If the batter tried to get hit he stays, if he was protecting himself I give him first. Plus I give benefit of the doubt to the batter on the slow curve to the arm as he has to stay in there in case in drops into the zone. This stops kids from having to do too much to try to avoid getting hit and having a more serious injury, ie turning into a high fastball to take it in the back as opposed to trying to jump out of way and taking it in the ribs.

mcrowder Thu Apr 22, 2004 12:54pm

If the batter is trying to get away from the pitch and puts his hand between himself and the ball, he's still trying to get away. HBP

However, I've seen the occasion where the batter is NOT in the path of the ball and the batter reflexively puts his hand up into the path of the ball (that wouldn't have hit him had he not done so). Ball.

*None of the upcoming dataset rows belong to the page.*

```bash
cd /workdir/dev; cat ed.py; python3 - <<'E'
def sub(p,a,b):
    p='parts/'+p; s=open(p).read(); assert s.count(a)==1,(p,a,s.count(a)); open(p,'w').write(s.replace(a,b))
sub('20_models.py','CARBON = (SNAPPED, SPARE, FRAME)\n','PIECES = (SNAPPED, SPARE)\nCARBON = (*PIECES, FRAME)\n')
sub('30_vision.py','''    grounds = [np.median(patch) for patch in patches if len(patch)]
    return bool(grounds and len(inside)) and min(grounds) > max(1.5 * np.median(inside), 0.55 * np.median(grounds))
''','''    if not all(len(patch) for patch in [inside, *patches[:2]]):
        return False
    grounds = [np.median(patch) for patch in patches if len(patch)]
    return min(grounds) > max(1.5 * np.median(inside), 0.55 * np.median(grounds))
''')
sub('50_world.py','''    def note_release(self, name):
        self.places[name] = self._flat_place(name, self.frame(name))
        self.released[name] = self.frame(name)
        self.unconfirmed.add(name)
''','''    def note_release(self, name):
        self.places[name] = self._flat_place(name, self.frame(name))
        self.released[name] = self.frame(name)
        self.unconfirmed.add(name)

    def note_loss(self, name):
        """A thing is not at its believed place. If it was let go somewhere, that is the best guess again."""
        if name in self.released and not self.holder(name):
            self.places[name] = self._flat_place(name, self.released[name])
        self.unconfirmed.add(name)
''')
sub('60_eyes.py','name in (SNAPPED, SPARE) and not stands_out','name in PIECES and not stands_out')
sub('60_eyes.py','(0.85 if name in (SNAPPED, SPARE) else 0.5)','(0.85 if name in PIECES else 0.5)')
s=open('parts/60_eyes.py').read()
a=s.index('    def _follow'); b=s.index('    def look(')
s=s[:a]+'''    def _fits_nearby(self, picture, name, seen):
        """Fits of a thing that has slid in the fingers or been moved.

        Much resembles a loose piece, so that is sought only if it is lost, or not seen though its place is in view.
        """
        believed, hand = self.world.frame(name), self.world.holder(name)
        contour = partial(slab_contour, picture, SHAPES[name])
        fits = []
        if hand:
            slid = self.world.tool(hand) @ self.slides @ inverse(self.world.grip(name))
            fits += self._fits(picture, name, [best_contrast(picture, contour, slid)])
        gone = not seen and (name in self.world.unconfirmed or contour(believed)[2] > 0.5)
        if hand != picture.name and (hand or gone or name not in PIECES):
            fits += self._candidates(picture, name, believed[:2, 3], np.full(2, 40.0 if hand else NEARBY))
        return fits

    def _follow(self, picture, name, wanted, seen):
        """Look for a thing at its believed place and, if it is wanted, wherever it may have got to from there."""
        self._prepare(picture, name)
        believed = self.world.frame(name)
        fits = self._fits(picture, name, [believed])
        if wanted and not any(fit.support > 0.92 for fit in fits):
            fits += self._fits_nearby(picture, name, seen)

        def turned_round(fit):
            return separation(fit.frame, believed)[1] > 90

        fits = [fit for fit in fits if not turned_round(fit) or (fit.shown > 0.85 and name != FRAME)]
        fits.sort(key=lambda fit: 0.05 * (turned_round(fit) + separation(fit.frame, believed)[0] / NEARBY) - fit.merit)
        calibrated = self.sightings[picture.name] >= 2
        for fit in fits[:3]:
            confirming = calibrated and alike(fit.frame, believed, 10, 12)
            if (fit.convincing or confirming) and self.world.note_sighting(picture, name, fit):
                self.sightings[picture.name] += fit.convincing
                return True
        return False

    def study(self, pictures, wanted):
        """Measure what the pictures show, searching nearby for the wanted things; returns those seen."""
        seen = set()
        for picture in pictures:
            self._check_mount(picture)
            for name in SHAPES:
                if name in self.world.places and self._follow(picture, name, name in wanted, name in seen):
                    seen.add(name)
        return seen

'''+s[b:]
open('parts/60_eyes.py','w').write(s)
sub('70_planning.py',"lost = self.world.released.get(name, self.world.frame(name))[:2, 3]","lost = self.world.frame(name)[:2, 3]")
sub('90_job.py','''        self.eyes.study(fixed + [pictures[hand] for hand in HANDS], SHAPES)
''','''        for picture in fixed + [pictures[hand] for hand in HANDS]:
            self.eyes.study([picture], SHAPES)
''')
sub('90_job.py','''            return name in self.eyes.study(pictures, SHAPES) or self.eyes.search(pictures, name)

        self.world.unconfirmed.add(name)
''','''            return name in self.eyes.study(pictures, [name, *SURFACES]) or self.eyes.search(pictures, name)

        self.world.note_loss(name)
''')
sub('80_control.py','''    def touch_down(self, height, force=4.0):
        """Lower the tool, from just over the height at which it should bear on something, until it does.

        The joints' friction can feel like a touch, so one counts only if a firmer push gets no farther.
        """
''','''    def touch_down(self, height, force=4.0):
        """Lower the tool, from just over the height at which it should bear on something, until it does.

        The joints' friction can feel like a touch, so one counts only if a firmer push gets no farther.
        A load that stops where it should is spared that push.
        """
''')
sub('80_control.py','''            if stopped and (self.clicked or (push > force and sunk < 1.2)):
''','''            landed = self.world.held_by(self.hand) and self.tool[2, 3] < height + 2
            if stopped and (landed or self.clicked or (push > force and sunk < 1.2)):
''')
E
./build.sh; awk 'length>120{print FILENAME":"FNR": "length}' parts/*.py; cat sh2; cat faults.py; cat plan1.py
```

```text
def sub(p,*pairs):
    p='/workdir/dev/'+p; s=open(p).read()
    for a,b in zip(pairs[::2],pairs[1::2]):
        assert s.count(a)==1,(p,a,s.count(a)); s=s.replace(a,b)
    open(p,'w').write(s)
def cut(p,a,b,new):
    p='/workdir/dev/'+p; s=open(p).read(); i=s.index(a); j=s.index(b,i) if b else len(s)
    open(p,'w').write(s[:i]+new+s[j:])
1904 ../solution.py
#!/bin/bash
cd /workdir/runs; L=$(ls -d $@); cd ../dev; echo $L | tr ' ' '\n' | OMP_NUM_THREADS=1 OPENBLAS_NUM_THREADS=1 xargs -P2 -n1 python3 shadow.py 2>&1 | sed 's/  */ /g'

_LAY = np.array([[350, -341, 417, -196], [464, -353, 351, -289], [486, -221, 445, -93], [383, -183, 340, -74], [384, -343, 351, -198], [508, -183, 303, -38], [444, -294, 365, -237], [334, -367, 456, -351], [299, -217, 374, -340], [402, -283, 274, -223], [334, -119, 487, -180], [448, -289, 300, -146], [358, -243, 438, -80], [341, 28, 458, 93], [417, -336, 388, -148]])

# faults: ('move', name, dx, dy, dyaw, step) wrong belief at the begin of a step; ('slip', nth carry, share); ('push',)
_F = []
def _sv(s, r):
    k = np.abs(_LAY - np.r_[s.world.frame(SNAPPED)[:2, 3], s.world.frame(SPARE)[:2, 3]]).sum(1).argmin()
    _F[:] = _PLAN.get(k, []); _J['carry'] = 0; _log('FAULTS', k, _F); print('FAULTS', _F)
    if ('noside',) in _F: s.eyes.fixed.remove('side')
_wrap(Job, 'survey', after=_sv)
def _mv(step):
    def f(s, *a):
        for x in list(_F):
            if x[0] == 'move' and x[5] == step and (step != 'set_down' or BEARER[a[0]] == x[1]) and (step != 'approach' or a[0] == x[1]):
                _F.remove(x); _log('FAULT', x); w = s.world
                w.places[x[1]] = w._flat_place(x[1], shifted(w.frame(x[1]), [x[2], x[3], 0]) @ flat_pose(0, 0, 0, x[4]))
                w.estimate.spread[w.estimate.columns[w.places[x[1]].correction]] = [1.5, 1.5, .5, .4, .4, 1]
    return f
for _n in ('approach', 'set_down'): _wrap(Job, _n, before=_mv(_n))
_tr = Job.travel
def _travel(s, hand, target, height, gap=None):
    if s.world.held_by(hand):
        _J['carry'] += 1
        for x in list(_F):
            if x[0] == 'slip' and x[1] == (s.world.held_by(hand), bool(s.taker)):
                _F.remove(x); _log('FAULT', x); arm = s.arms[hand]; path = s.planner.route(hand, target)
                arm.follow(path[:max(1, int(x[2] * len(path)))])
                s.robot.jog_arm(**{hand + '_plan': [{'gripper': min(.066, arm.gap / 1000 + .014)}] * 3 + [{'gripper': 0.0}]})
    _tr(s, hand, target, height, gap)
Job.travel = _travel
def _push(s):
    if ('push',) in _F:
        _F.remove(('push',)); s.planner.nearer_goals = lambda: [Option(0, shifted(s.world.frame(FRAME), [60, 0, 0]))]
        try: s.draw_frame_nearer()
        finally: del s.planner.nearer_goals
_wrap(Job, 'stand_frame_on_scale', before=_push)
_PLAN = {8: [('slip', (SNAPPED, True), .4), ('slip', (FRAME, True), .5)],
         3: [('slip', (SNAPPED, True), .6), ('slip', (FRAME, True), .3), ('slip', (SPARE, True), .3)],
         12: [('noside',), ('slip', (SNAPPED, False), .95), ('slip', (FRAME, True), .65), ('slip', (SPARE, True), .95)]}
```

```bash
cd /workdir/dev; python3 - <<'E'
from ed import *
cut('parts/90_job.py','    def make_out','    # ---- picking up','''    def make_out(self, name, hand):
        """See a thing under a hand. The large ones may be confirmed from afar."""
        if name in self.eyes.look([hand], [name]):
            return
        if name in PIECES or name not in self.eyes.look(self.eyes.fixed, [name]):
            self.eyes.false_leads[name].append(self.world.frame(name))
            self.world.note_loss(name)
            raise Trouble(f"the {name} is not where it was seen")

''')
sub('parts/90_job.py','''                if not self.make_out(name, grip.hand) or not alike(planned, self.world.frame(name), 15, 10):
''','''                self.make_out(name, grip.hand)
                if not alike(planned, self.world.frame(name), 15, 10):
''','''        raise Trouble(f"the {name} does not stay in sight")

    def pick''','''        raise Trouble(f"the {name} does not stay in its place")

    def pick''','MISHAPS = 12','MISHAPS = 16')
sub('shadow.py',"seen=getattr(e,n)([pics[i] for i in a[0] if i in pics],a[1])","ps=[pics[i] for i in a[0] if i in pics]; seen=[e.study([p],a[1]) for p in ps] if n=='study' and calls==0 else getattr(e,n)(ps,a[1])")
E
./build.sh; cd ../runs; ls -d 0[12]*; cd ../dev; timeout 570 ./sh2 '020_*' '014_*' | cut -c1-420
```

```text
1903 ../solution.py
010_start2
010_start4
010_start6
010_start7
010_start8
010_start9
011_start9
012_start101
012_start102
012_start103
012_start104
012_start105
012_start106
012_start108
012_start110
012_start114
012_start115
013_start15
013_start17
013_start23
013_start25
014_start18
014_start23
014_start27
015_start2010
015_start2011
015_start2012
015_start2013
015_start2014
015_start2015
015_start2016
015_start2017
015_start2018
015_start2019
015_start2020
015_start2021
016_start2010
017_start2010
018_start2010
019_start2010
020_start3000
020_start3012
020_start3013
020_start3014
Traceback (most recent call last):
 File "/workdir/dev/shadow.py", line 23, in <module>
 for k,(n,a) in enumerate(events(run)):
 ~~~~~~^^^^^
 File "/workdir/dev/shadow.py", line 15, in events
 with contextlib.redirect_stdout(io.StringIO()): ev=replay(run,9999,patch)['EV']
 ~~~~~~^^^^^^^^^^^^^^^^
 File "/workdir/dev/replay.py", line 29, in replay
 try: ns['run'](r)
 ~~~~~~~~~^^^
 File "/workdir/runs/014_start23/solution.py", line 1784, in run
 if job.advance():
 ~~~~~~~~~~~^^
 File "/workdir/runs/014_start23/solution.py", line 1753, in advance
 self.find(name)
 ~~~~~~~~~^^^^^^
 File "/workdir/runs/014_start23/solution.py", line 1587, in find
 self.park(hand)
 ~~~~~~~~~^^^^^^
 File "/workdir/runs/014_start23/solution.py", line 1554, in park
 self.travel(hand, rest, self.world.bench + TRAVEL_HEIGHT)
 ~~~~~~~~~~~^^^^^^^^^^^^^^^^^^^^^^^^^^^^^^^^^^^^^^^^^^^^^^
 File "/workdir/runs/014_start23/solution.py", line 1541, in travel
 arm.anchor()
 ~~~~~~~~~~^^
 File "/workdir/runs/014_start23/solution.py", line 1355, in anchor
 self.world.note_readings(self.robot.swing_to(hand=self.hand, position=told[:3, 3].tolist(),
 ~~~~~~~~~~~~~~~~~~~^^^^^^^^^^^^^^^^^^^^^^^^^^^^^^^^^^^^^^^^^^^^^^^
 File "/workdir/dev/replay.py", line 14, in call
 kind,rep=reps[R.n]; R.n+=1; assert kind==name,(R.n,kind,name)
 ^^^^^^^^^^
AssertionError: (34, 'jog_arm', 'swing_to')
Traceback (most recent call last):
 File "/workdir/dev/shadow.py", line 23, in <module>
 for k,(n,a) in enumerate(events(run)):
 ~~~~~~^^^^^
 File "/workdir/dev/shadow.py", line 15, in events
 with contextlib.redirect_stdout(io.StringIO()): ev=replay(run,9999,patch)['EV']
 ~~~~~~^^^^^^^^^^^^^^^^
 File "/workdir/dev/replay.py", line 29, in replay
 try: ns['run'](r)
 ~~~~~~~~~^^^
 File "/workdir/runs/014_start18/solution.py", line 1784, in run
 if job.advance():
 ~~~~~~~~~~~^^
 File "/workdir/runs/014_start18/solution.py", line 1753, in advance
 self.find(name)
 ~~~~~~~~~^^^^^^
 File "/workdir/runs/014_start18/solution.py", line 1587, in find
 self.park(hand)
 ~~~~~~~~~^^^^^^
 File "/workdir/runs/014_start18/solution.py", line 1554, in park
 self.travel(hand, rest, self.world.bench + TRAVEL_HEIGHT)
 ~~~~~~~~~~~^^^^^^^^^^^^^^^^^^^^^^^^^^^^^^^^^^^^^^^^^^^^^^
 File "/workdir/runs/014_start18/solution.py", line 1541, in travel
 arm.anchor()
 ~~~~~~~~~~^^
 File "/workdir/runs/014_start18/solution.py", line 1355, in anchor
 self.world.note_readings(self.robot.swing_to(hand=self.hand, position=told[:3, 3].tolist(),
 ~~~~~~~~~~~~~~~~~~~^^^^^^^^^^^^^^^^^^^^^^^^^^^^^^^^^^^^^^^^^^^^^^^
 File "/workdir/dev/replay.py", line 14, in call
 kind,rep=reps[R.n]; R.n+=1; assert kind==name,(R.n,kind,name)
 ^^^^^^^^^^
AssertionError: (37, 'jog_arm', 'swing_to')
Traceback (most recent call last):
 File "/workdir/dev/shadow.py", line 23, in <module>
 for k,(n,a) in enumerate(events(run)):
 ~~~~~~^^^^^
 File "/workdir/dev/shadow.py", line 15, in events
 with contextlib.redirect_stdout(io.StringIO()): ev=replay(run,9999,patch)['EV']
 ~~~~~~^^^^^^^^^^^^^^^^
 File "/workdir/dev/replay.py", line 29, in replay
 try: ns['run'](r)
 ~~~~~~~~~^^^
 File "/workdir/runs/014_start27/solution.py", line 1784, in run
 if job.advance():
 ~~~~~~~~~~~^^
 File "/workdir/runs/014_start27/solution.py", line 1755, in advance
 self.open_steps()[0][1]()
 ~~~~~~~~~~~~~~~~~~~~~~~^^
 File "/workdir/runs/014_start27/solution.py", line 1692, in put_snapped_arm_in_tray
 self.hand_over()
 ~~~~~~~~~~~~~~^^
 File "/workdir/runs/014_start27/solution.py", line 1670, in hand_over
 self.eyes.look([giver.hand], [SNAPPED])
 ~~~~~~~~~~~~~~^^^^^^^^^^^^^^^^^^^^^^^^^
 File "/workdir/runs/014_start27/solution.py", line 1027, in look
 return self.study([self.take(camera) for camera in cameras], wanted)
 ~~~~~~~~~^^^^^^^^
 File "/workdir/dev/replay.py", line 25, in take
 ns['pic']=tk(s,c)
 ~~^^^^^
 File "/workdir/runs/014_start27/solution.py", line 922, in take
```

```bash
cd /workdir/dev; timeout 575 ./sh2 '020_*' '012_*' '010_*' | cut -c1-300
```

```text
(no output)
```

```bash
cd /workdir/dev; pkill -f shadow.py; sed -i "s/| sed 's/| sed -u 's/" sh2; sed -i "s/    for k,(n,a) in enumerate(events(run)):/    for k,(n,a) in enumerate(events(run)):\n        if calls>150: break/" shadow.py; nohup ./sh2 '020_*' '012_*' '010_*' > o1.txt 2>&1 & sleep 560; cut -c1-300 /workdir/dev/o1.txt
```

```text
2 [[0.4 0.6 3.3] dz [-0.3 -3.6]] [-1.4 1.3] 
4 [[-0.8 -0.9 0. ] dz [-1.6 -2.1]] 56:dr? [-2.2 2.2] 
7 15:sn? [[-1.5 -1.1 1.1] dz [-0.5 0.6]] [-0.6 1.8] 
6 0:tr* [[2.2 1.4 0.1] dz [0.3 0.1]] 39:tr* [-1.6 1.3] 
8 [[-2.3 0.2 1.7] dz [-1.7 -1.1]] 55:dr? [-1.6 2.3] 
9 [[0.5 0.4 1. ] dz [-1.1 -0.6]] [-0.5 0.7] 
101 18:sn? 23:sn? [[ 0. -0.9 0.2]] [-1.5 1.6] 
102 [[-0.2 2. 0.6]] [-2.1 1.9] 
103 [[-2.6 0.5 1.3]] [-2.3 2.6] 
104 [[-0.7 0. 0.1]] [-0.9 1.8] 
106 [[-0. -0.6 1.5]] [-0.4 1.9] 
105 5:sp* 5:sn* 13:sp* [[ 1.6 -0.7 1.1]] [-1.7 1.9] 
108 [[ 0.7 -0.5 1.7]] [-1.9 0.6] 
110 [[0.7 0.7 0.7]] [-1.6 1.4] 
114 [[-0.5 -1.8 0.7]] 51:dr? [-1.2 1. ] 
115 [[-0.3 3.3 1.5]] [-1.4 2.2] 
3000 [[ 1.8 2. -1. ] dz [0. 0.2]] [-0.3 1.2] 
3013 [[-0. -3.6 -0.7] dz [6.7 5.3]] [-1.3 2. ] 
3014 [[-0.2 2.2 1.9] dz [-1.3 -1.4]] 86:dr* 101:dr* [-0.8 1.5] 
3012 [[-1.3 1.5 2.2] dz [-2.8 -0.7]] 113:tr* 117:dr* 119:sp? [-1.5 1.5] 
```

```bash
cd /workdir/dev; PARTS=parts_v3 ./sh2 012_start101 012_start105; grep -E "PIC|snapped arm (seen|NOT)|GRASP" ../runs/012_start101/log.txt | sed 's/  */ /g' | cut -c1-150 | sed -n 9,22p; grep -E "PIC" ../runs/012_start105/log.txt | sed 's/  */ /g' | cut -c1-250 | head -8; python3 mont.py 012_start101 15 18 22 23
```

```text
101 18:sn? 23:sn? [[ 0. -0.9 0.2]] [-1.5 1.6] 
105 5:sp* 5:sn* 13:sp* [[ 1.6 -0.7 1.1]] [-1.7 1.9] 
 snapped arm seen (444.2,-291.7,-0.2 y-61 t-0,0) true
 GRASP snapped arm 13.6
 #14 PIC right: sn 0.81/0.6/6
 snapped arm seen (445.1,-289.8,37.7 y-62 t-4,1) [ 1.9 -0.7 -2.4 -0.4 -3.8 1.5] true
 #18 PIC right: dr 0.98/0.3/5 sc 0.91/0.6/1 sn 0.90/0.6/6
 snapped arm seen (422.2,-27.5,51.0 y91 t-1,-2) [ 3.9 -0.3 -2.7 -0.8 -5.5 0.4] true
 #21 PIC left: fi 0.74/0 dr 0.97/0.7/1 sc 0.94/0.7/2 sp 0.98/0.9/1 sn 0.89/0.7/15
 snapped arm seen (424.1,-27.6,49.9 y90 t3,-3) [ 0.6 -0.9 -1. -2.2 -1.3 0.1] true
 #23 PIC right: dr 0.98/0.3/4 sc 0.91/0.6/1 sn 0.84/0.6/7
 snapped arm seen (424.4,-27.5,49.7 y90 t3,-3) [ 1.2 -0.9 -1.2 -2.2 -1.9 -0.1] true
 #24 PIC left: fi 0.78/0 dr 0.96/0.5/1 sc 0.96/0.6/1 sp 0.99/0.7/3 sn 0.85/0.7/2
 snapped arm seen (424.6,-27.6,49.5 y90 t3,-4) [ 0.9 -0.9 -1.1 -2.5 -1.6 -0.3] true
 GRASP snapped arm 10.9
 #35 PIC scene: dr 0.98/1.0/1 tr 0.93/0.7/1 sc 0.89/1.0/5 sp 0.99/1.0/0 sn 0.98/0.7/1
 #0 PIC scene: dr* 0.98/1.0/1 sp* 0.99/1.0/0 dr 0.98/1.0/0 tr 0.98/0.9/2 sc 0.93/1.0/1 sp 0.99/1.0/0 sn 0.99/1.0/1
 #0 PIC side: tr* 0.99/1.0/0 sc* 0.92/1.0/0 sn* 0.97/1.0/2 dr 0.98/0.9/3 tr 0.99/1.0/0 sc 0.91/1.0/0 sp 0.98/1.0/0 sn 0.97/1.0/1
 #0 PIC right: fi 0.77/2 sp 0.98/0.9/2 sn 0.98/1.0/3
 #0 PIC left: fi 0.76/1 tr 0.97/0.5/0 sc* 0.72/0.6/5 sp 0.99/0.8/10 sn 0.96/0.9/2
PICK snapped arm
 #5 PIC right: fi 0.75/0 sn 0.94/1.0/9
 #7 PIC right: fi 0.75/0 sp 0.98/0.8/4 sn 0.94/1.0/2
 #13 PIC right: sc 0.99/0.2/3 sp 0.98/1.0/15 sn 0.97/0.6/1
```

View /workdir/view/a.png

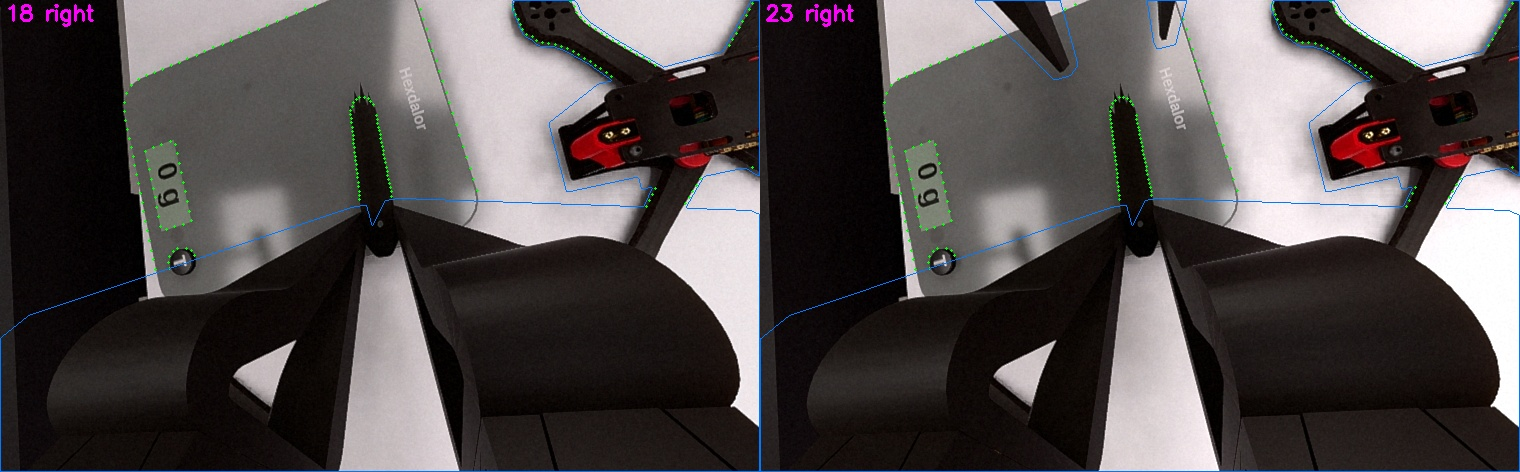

scyguy Fri Apr 23, 2004 09:59am

Quote:

Originally posted by mcrowder


However, I've seen the occasion where the batter is NOT in the path of the ball and the batter reflexively puts his hand up into the path of the ball (that wouldn't have hit him had he not done so). Ball. [/B]
This is what happened!! But is "reflexively" defensive????

There is a difference of opinion of this I know. FROM NOW ON....I am awarding base!! I took alot of grief from the fans Monday and it is still bothering me. If I gave the kid the base, I would of forgot about it four days ago. I was obviously over-officiating by not awarding first.